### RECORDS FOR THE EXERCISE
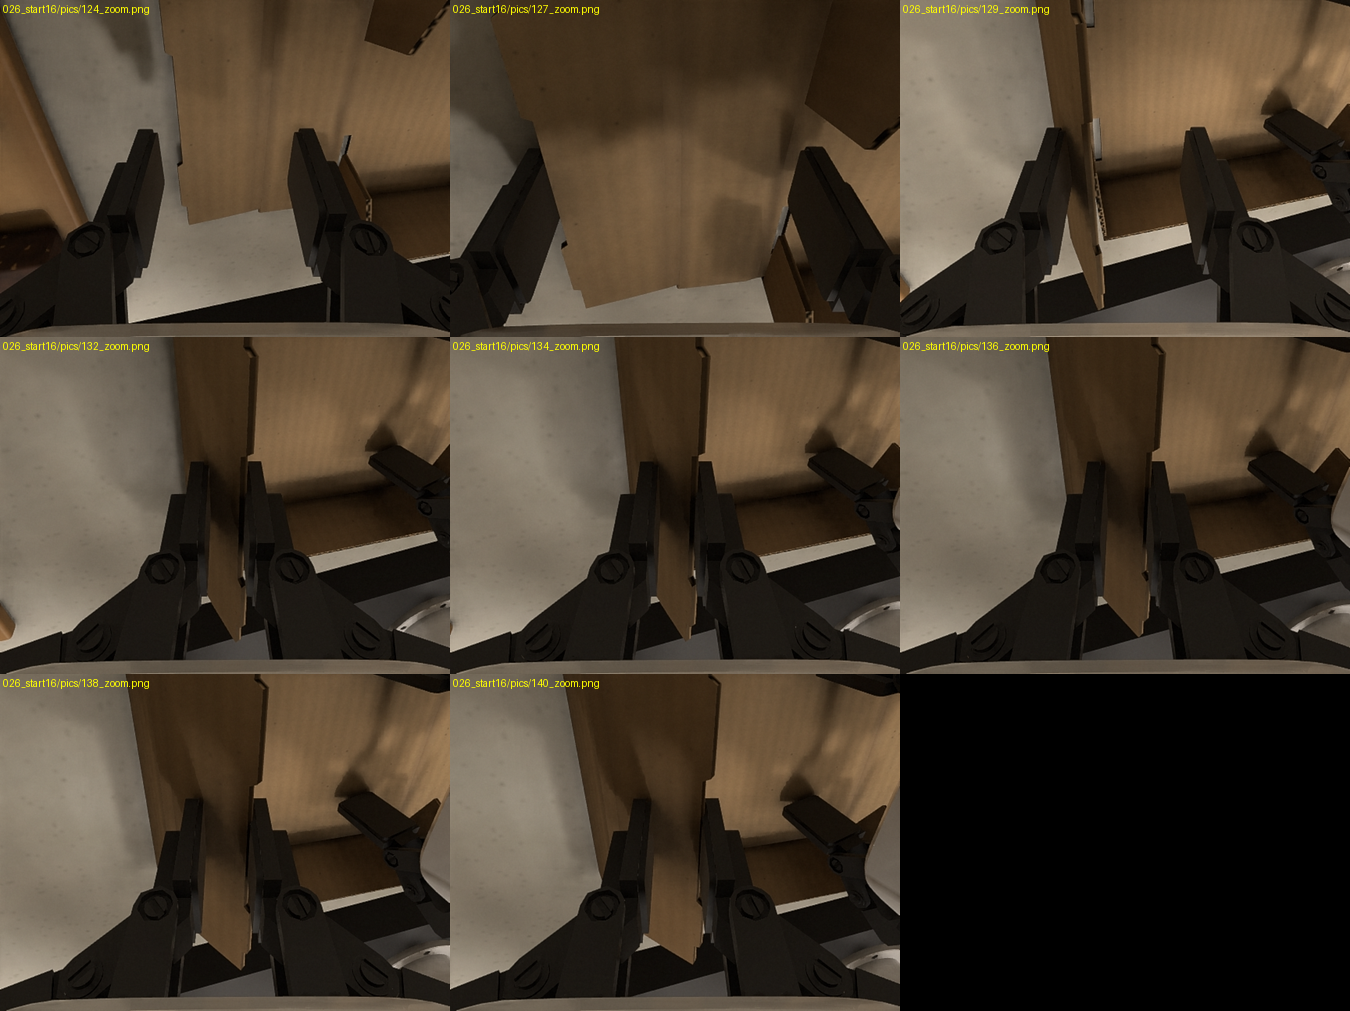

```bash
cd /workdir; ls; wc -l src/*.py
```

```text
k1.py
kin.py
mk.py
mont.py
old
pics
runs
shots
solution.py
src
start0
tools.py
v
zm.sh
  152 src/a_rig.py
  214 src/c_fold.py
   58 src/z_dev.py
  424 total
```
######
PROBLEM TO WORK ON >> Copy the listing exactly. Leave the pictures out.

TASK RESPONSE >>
```bash
cd /workdir; ls; wc -l src/*.py
```

```text
k1.py
kin.py
mk.py
mont.py
old
pics
runs
shots
solution.py
src
start0
tools.py
v
zm.sh
  152 src/a_rig.py
  214 src/c_fold.py
   58 src/z_dev.py
  424 total
```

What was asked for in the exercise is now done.